Advertisement

George Shibley Has Given Many an Underdog His Day in Court

Share
Community Correspondent

George Shibley says he was “a sissy” when it came to defending Charles Manson. “I wouldn’t represent Manson,” said Shibley, 75. “The crime was too horrible.”

Sirhan Sirhan was a different story. So were the 24 defendants in the Sleepy Lagoon case who were charged in a 1942 murder dramatized in the play and movie “Zoot Suit.”

Shibley, who lives and works in Long Beach, states his case for working for such defendants simply: “I felt they were entitled to a fair trial, and I thought I could get it for them.”

Advertisement

In 50 years of law practice, Shibley developed a reputation for defending the underdog--and winning. Over the years, Shibley has represented virtually every labor union in the harbor area except the Teamsters. Now 75, with no plans to retire, Shibley specializes in personal injury and wrongful death suits.

Not one of the 100 or so murder suspects he defended was sentenced to the gas chamber.

“I never had what I considered a defeat,” Shibley said. “I generally followed the rule . . . in murder cases that unless I could find some legal or moral justification for what they were alleged to have done, I didn’t take the case.”

Despite his success record, many of Shibley’s memories have the same punch line: “I never saw a dime.”

Shibley’s surroundings bear him out. He drives an ordinary white Chevrolet, and practices law with sons Jonathan and William in the same downtown building where he established his practice in 1935 after graduating from Stanford.

The offices are casual and cluttered. His son Jonathan wears blue jeans to work, and Shibley’s dogs, Scorpio and Pepe, hop into the laps of waiting visitors.

Shibley, the son of Lebanese immigrants, has penetrating brown eyes, thick white hair, and a sharp memory.
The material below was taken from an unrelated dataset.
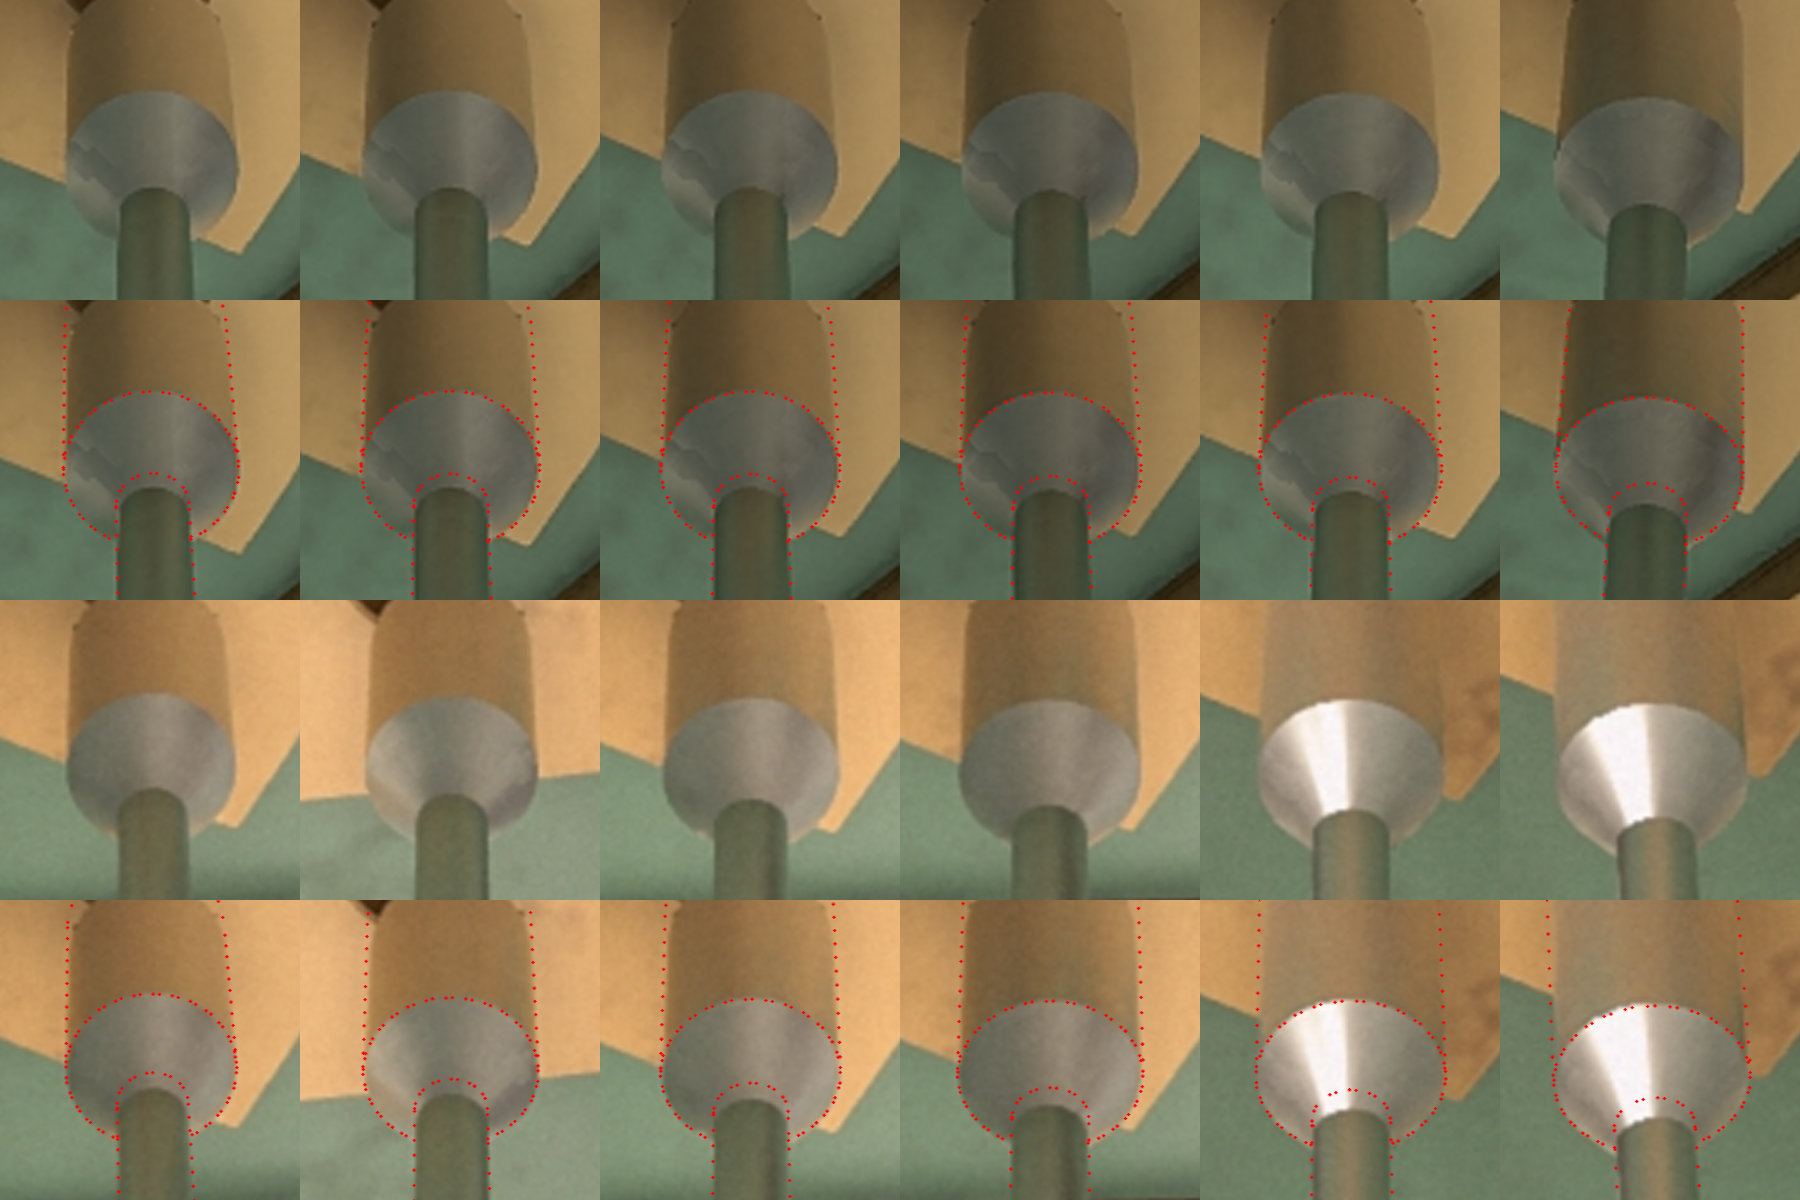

He recounts with relish tales of evidence he uncovered after police and prosecutors overlooked it--and in the telling, gives a glimpse into his skill.

Advertisement

It was Shibley’s refusal to accept the prevailing notions about the Sleepy Lagoon defendants that caused him to mount a vigorous defense that cost him $10,000 of his own money and led to their eventual release.

Shibley, then 32, had just won a substantial back-pay settlement for striking workers of Ford Motor Co. in Long Beach.

Sleepy Lagoon was a swimming hole and a lovers’ lane near where Atlantic Boulevard crosses the Los Angeles River.

On Aug. 2, 1942, a young Mexican national named Jose Diaz was found dead near Sleepy Lagoon. Twenty-four youths, all but one of them Chicanos, were indicted and 12 were convicted of first-degree murder. Shibley entered the case a week after the trial began and represented six defendants.

The arrests and convictions occurred against a backdrop of extreme racial prejudice, which was fanned by local newspapers. By today’s standards, the trial was patently unfair; defendants were severely restricted from conferring with their attorneys and denied clean clothing and haircuts until late in the trial.

Shibley, one of seven defense lawyers, raised nearly all the objections. Although the defendants were convicted, the objections were the basis of the appeal that resulted in their release. The appellate court ruling established a defendant’s right to participate in his own defense.

Advertisement

“Depending on how you look at it, the case made me famous or infamous,” Shibley said. “It also made the forces of law and order hate me.”

The trial later became the basis of the Luis Valdez play “Zoot Suit” and the Universal Studios movie of the same name, in which Charles Aidman played the part of Shibley.

He was once accused of being a communist in open court, but Shibley calls himself a “Christian socialist.” In 1934, he campaigned for Upton Sinclair, the socialist author who ran for governor of California.

In 1968, Robert F. Kennedy was his man.

But in keeping with his philosophy of representing unpopular defendants, Shibley agreed when Mary Sirhan asked him to help her son after he was sentenced to the gas chamber for the 1968 assassination of Kennedy.

Shibley joined two other lawyers who appealed the case to the California Supreme Court. One of the grounds was that, in California, juries had too much discretion in imposing the death penalty. However, Sirhan’s sentence was reduced to life in prison when, acting in another case in 1972, the state Supreme Court said the state Constitution prohibits the death penalty as cruel and unusual punishment.

Shibley found Sirhan “very smart, but traumatized.”

Like some of those he has defended, Shibley has seen prison from the inside. In 1957, his vigorous defense of a Marine Corps sergeant led, by a circuitous route, to Shibley’s conviction for conspiring to steal government documents. Shibley maintains that the charges were contrived. The California Supreme Court allowed him to continue to practice law, suspending him from the bar during part of the 18 months he was in prison, he said.